Solve $abc=2(a-2)(b-2)(c-2)$ where $a,b $ and $c$ are integers

Let $a \leq b \leq c$ be positive integer solutions of $abc = 2(a - 2)(b - 2)(c - 2)$. First note that

\[        (1 - 2/a)(1 - 2/b)(1 - 2/c) = 1/2.             (1)\]

Since $1 - 2/a \leq 1 - 2/b \leq 1 - 2/c$,  from (1) we conclude that $1 - 2/a \leq  \sqrt[3]{1/2}$, and so $a \leq 2/(1 - \sqrt[3]{1/2})$. So $a \leq 9$. 
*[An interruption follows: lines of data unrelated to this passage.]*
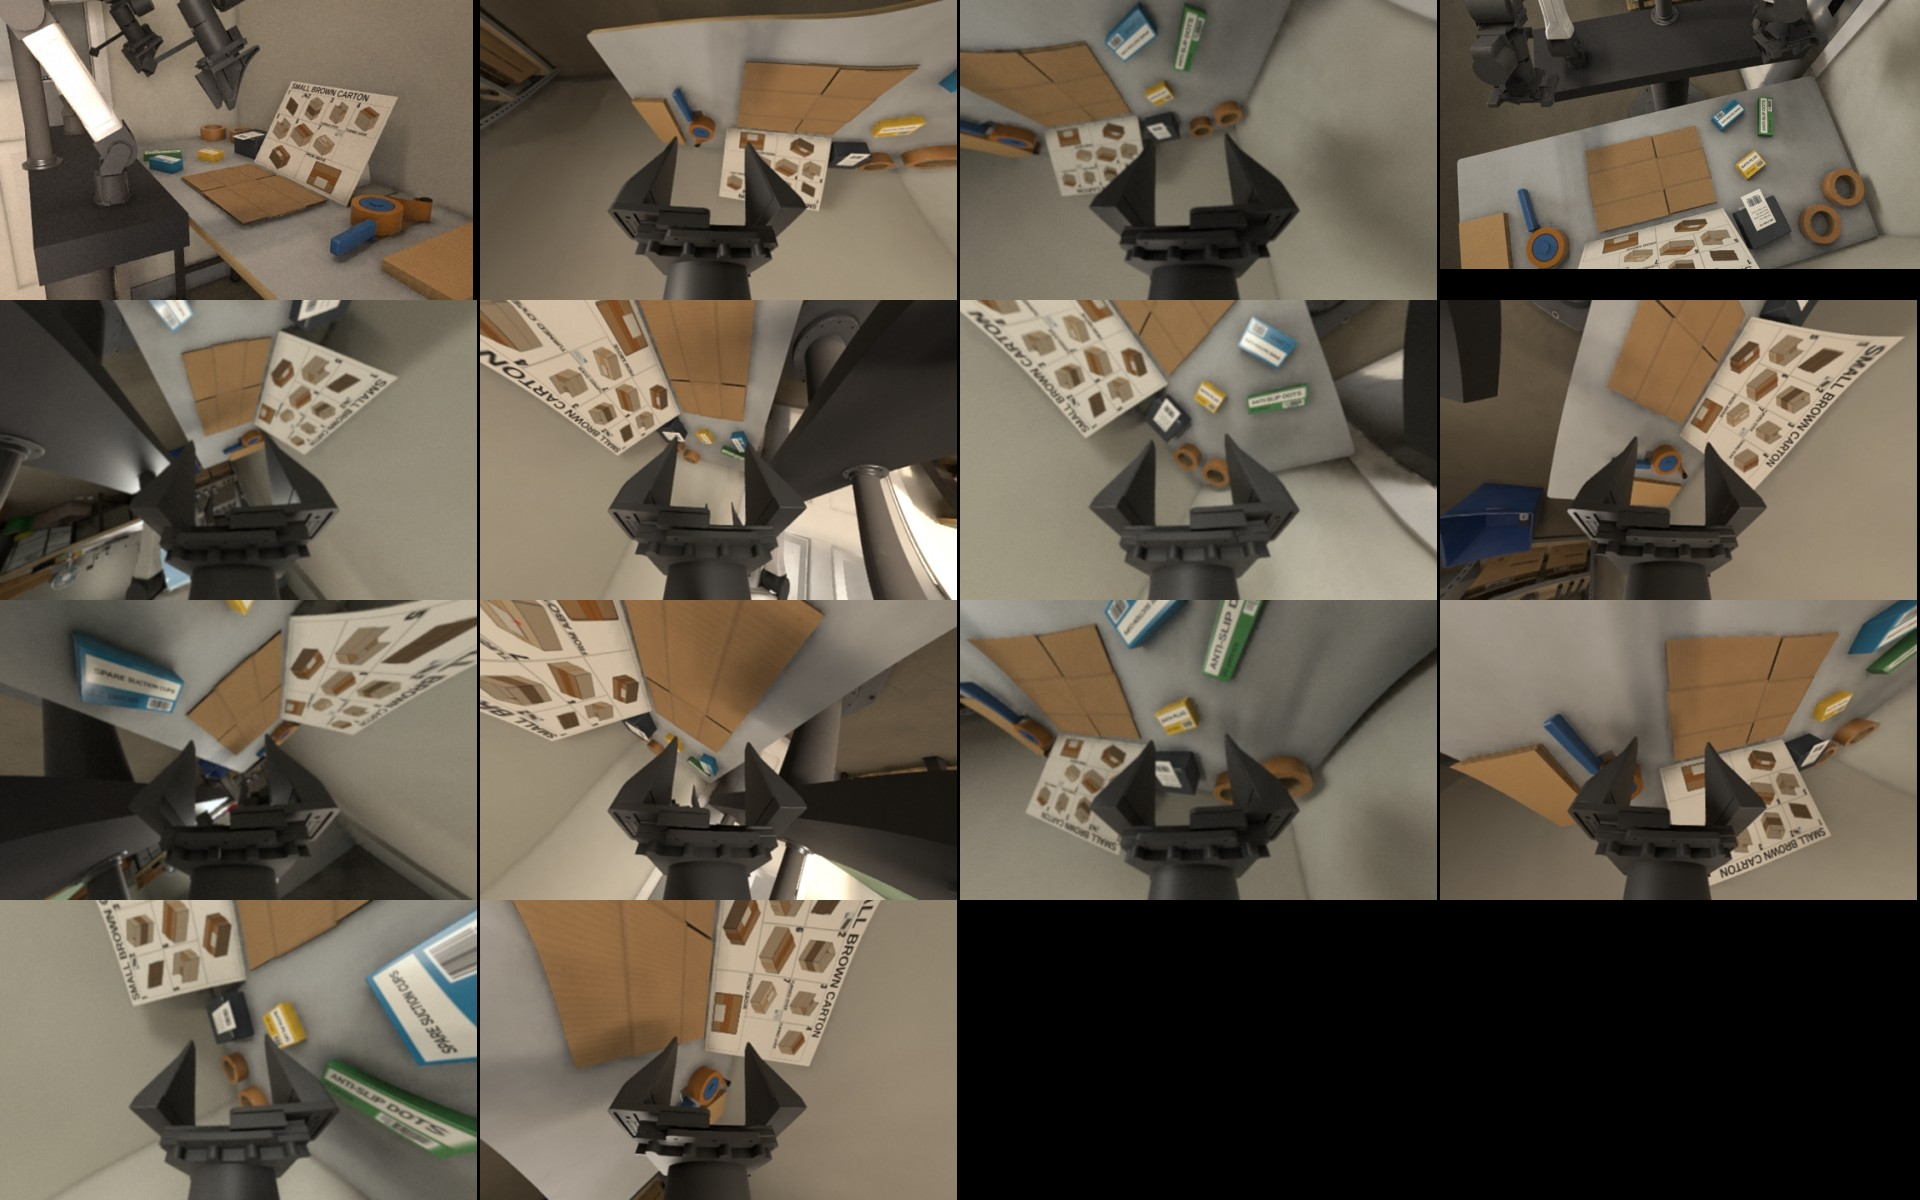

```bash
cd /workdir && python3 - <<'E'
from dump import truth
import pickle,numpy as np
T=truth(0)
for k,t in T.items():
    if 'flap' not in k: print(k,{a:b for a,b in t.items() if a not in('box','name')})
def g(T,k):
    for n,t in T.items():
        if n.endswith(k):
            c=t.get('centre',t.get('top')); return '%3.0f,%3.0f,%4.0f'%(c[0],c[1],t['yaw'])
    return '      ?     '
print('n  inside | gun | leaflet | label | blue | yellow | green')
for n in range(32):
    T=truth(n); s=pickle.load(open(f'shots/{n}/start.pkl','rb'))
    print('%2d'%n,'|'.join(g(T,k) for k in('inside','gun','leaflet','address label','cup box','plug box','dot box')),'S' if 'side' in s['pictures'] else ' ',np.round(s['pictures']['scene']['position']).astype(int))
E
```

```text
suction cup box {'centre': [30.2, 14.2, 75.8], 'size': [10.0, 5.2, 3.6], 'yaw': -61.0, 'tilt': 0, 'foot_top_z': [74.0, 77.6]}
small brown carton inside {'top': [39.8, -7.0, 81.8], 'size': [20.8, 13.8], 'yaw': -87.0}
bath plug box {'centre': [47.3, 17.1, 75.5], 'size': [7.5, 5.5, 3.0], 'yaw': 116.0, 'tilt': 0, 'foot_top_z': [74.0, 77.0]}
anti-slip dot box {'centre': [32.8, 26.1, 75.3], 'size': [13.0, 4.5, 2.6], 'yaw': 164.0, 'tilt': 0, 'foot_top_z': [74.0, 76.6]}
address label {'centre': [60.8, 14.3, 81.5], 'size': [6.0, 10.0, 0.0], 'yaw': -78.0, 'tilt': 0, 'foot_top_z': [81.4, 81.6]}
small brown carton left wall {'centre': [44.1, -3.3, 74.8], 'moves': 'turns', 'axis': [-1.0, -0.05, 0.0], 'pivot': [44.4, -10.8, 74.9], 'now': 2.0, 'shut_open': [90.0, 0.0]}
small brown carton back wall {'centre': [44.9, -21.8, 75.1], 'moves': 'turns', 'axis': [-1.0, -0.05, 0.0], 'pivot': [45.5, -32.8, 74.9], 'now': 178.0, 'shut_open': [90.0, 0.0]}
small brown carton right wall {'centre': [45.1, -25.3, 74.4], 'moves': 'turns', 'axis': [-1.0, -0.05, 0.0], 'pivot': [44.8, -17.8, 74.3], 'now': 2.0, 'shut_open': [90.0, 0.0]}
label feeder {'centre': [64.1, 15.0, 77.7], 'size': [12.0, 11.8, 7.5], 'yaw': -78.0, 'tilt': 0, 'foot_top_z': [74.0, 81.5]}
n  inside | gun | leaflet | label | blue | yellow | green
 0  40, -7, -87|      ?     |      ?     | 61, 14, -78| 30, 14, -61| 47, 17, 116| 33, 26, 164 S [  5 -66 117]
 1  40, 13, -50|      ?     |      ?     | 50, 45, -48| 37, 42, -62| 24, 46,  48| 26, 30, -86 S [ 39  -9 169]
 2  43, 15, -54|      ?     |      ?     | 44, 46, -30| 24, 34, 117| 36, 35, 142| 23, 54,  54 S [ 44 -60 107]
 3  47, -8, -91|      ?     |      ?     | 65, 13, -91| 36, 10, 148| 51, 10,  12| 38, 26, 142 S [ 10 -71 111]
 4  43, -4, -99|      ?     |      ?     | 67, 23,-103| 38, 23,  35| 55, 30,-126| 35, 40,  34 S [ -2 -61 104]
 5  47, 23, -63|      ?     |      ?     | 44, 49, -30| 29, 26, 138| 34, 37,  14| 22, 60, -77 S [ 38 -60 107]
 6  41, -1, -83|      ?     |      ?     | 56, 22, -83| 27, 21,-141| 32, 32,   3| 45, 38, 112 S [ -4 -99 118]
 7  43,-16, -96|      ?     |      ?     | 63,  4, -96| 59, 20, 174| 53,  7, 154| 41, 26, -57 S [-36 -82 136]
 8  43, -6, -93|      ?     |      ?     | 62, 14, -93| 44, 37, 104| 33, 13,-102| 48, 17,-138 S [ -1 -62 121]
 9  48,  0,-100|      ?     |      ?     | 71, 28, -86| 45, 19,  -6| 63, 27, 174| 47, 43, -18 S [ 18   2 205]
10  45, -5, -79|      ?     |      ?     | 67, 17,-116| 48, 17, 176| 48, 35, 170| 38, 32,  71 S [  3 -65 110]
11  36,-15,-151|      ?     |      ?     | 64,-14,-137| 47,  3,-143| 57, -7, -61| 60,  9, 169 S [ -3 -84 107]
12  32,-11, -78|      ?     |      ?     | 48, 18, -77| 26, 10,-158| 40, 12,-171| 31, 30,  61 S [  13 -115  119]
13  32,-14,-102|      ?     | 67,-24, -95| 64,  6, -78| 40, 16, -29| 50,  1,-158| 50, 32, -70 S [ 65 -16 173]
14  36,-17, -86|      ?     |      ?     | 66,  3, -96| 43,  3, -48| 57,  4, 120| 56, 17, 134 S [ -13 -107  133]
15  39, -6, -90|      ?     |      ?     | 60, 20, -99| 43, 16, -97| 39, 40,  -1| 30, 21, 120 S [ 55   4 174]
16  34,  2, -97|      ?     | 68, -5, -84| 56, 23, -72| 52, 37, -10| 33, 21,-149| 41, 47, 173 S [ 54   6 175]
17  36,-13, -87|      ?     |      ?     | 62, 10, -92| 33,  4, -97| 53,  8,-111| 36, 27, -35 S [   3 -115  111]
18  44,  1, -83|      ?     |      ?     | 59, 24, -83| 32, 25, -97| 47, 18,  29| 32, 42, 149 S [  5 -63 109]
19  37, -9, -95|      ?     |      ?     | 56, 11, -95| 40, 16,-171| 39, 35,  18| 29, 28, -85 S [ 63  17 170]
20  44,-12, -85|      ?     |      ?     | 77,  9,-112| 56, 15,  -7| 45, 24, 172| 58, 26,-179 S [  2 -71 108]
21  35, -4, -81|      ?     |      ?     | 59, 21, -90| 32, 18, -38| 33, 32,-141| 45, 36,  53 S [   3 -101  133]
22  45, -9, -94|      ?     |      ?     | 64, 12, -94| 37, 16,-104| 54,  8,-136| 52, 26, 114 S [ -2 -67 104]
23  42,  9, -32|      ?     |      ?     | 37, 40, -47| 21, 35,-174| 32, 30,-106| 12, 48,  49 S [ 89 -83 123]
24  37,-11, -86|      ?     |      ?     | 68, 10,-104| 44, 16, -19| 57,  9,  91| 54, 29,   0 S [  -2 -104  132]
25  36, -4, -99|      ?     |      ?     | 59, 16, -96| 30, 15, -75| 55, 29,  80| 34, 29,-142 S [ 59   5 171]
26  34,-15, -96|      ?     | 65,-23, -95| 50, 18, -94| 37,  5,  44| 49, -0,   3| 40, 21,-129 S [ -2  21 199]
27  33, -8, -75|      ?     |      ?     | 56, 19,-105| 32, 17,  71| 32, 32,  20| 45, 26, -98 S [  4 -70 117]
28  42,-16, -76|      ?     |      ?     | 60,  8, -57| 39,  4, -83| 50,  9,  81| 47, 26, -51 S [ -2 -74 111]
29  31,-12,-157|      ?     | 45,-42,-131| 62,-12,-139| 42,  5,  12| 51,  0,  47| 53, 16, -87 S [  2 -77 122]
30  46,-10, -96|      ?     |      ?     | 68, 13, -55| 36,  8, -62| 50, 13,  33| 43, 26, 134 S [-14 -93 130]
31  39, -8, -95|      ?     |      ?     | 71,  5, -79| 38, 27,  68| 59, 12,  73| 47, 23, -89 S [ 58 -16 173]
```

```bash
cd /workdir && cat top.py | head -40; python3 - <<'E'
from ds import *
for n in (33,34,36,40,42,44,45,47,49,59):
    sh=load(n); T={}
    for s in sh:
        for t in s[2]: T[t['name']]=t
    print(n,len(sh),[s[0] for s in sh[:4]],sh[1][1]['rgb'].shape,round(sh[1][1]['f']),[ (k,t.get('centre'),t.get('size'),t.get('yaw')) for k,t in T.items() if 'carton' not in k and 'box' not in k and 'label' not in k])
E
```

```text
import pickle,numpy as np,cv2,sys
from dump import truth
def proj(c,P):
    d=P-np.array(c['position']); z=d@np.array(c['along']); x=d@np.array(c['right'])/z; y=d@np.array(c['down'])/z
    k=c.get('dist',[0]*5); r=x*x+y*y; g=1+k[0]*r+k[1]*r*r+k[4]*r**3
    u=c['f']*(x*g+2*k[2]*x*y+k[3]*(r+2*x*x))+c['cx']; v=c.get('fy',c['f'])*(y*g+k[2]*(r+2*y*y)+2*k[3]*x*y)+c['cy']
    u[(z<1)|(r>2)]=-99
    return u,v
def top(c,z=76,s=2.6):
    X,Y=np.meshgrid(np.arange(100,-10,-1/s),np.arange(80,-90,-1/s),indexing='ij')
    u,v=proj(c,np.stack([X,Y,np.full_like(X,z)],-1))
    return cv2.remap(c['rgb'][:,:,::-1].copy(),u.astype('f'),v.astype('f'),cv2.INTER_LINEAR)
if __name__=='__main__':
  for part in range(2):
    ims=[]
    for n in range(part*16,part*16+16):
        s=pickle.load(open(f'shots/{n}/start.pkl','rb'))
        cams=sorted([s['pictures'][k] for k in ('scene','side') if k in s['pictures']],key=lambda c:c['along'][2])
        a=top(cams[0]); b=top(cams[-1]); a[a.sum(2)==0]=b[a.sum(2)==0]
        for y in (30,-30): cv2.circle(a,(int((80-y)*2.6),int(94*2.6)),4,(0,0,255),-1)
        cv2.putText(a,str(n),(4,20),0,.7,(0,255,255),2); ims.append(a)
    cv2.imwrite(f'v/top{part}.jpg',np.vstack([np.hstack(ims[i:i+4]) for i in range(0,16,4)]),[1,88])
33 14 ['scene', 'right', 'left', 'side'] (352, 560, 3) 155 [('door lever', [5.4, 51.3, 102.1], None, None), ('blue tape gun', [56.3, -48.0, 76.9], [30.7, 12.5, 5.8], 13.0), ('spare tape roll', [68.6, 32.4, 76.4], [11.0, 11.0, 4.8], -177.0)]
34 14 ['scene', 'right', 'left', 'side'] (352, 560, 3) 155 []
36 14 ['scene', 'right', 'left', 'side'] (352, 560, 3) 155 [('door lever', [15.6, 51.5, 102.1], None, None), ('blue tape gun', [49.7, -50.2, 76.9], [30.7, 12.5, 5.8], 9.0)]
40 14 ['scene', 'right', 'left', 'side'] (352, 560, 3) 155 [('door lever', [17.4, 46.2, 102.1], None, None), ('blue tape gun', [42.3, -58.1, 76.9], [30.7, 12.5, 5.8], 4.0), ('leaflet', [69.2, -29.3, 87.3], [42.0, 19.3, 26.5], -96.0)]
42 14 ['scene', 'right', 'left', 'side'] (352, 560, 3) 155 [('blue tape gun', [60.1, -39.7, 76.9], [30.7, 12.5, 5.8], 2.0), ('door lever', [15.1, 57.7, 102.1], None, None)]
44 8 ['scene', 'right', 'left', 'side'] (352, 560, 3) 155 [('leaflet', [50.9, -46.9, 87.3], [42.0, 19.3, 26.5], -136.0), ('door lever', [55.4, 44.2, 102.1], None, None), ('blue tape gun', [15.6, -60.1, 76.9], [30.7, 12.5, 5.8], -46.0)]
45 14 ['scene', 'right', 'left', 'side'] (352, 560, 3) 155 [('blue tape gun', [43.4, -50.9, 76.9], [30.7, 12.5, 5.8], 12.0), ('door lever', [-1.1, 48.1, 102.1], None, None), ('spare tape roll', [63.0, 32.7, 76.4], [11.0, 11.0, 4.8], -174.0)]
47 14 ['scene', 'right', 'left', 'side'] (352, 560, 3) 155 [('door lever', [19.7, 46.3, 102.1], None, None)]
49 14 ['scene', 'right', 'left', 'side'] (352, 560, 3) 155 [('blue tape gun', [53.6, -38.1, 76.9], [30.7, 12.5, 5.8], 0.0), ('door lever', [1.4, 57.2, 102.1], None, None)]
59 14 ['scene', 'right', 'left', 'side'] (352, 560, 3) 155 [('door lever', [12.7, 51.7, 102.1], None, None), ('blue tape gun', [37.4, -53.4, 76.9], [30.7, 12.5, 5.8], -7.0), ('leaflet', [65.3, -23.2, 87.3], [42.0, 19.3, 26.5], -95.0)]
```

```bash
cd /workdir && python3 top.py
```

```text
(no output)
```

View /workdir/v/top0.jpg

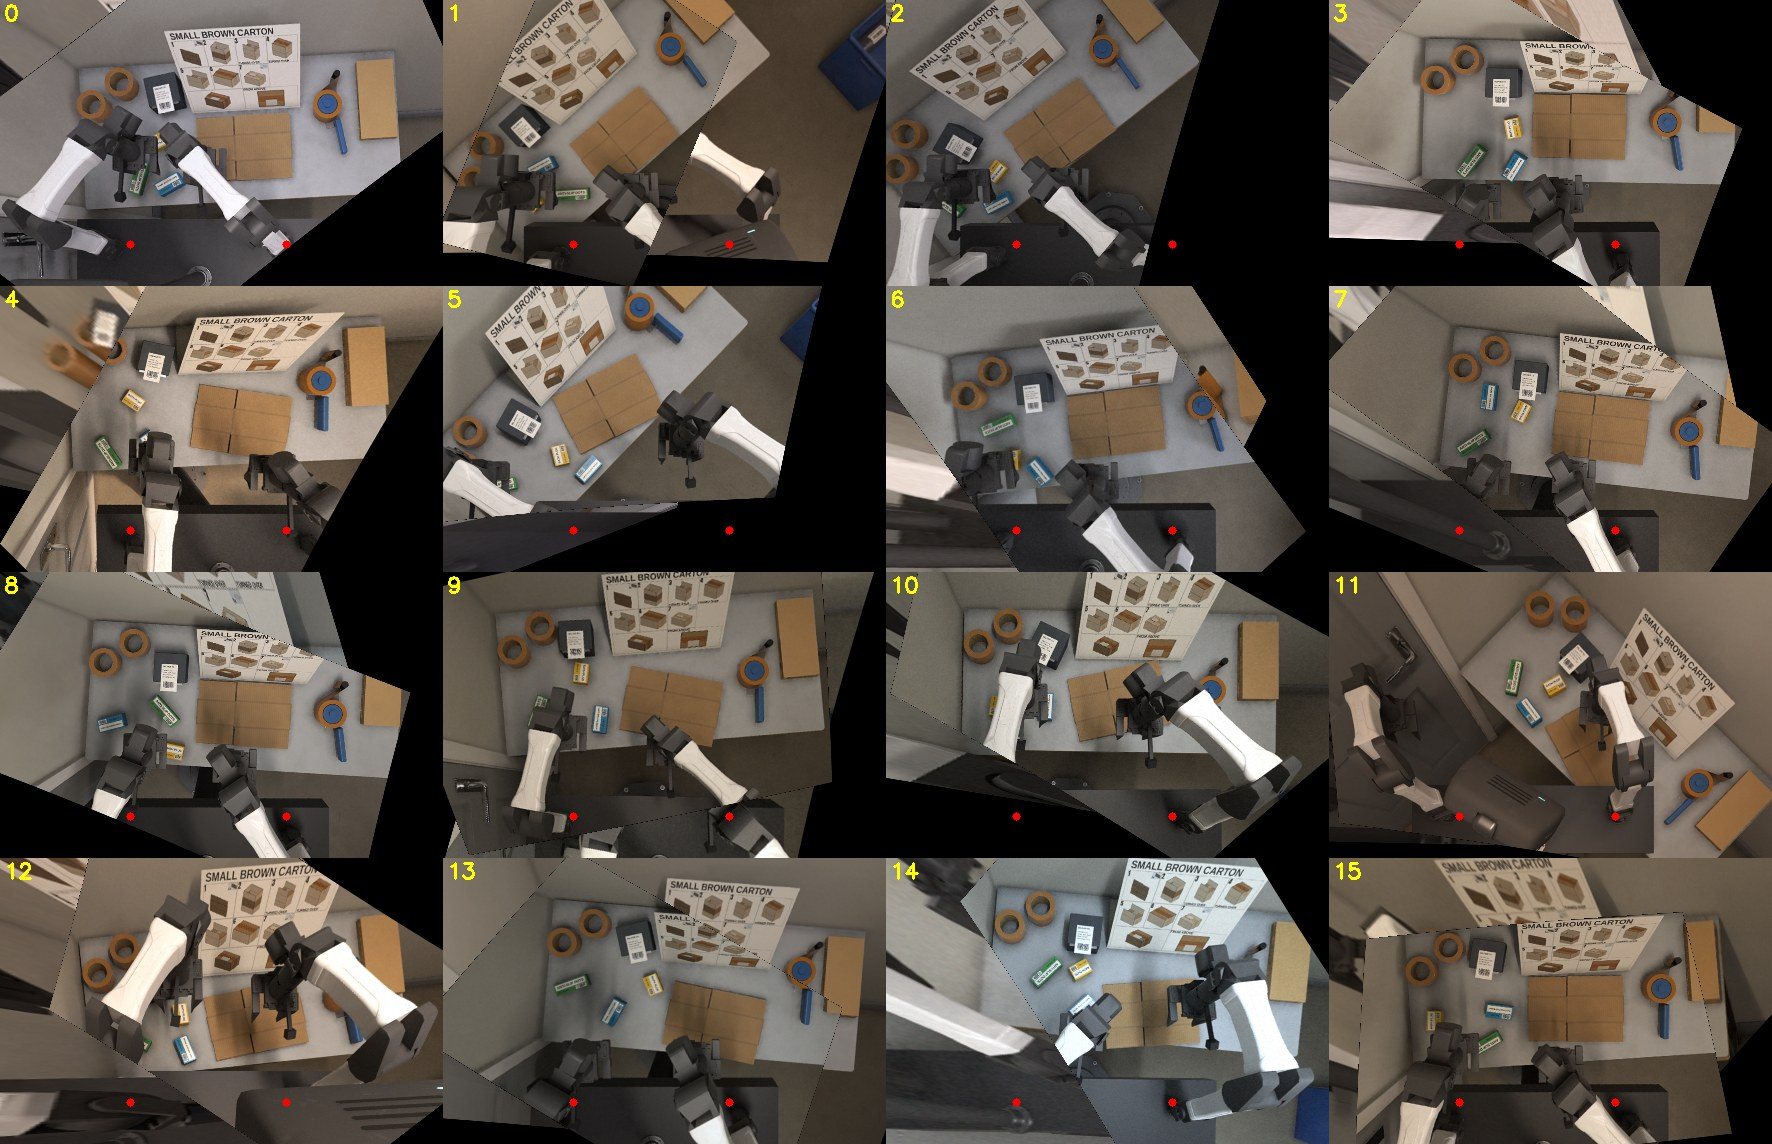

Expanding $abc = 2[abc - 2(ab + bc + ca) + 4(a + b + c) - 8].$ Hence

\[abc - 4(ab + bc + ca) + 8(a + b + c) - 16 = 0.      (2)\]

Geometrically, it's clear a > 3. We consider the cases $a = 4, 5, \dots 9$ separately.

If $a = 4$. Then from (2) we have 
\[-16(b + c) + 8(b + c) + 16 = 0.\]
Therefore $b + c = 2$, contradicting $a \leq b \leq c$, and hence no solution.

If $a = 5$. Then
\[bc - 12(b + c) + 24 = 0  \Rightarrow (b - 12)(c - 12) = 120.\]
Hence
\[b - 12 = \{1, 2, 3, 4, 5, 6, 8, 10\}      and      c - 12 = \{120, 60, 40, 30, 24, 20, 15, 12\}.\]
Therefore
\[(b,c) = \{(13,132), (14,72), (15,52), (16,42), (17,36), (18,32), (20,27), (22,24)\}. \]

If $a = 6$. Then
\[2bc - 16(b + c) + 32 = 0 bc - 8(b + c) + 16 = 0    \Rightarrow     (b - 8)(c - 8) = 48.\]
Therefore
\[(b,c) = \{(9,56), (10,32), (11,24), (12,20), (14,16)\}.\]

If $a = 7$. Then
\[3bc - 20(b + c) + 40 = 0    \Rightarrow    9bc - 60(b + c) + 120 = 0    \Rightarrow    (3b - 20)(3c - 20) = 280.\]
Therefore
\[(b,c) = \{(7,100), (8,30), (9,20), (10,16)\}.\]

If $a = 8$. Then
\[4bc - 24(b + c) + 48 = 0    \Rightarrow   bc - 6(b + c) + 12 = 0     \Rightarrow   (b - 6)(c - 6) = 24.\]
Therefore
\[(b,c) = \{(8,18), (9,14), (10,12)\}\]
If $a = 9$. Then 
\[ 5bc - 28(b + c) + 56 = 0  \Rightarrow    25bc - 140(b + c) + 280 = 0    \Rightarrow    (5b - 28)(5c - 28) = 504. \] This has no solutions with $b \geq  9$.

The total number of solutions is 20.